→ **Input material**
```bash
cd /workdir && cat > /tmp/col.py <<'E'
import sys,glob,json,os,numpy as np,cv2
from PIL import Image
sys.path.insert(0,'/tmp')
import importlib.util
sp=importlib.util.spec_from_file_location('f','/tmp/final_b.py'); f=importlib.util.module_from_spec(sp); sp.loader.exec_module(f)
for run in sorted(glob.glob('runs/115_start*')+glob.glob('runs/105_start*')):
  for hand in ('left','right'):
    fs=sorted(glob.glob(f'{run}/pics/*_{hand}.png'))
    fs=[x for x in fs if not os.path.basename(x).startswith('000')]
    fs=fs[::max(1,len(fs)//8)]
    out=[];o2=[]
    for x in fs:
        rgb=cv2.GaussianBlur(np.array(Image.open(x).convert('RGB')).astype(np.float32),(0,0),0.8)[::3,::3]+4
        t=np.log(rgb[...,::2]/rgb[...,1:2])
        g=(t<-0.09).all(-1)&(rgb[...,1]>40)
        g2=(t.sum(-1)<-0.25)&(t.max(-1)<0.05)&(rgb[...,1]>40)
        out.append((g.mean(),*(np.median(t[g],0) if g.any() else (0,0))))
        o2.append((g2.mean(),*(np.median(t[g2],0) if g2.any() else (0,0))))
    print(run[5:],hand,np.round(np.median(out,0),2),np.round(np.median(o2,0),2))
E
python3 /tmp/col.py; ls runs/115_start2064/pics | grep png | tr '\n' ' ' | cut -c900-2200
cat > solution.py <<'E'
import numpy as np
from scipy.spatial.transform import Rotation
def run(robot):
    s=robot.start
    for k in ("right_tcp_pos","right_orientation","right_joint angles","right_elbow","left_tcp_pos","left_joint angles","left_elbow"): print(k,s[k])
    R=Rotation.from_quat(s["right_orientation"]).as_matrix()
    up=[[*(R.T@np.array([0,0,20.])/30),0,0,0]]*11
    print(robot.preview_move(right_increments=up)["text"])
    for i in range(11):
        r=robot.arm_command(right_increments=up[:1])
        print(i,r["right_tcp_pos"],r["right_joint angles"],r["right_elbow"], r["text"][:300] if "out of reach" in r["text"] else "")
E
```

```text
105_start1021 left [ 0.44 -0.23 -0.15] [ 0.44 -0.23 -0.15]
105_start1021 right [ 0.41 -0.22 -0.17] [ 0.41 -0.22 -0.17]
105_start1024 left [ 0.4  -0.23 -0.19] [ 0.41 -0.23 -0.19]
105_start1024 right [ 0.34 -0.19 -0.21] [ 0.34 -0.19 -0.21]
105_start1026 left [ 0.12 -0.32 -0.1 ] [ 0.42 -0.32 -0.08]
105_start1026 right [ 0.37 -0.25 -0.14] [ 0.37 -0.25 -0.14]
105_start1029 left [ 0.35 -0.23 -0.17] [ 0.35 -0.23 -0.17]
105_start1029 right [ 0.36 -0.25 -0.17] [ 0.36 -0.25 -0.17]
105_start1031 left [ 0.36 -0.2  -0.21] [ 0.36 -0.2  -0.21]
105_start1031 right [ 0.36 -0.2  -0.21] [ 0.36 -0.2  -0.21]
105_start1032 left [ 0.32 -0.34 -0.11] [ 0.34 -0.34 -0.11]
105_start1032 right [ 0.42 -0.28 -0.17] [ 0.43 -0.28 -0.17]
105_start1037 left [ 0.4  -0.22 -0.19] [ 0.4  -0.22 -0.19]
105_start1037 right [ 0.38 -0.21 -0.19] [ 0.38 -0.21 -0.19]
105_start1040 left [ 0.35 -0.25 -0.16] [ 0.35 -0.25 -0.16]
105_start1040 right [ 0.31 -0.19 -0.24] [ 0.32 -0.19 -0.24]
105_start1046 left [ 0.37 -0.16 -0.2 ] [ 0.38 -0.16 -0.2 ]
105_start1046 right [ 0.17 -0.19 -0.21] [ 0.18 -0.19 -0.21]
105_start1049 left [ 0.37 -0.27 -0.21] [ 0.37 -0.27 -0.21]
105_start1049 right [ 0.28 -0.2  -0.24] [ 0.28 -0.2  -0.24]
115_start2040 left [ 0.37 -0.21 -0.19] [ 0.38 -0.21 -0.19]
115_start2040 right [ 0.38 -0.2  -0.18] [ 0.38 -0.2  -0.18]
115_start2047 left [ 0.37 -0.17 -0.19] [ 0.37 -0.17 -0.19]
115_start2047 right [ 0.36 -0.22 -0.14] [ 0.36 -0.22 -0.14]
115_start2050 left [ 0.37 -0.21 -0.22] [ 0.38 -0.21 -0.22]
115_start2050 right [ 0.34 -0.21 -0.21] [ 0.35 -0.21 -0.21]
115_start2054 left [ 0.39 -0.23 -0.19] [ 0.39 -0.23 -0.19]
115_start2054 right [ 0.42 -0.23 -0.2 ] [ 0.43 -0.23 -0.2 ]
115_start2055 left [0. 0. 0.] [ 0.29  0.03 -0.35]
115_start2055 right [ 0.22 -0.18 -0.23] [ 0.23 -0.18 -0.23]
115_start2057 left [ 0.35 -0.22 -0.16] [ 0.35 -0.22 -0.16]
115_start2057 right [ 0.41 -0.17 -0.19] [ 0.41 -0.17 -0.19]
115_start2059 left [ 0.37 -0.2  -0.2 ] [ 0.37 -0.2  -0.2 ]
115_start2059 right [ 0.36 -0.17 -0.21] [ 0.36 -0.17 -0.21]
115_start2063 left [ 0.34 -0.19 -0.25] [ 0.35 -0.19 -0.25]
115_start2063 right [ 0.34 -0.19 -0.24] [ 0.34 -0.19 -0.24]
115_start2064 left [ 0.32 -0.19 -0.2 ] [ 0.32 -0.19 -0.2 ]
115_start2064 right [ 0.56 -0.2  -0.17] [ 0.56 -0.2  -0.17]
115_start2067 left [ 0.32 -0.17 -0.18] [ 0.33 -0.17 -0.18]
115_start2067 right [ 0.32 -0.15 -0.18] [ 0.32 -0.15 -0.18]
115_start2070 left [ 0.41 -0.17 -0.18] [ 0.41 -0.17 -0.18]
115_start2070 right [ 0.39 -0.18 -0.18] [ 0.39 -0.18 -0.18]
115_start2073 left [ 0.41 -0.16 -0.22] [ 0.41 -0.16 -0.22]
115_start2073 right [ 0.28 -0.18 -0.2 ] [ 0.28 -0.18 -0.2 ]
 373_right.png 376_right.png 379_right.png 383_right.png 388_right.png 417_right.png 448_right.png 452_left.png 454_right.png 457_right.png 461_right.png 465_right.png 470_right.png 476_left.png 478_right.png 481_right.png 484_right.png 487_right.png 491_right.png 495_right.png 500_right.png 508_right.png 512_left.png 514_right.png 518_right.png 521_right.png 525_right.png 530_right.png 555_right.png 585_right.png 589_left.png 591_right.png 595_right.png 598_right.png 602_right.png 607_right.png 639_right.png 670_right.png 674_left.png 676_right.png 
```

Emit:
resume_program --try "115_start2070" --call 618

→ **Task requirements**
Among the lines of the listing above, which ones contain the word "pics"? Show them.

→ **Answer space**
    fs=sorted(glob.glob(f'{run}/pics/*_{hand}.png'))
python3 /tmp/col.py; ls runs/115_start2064/pics | grep png | tr '\n' ' ' | cut -c900-2200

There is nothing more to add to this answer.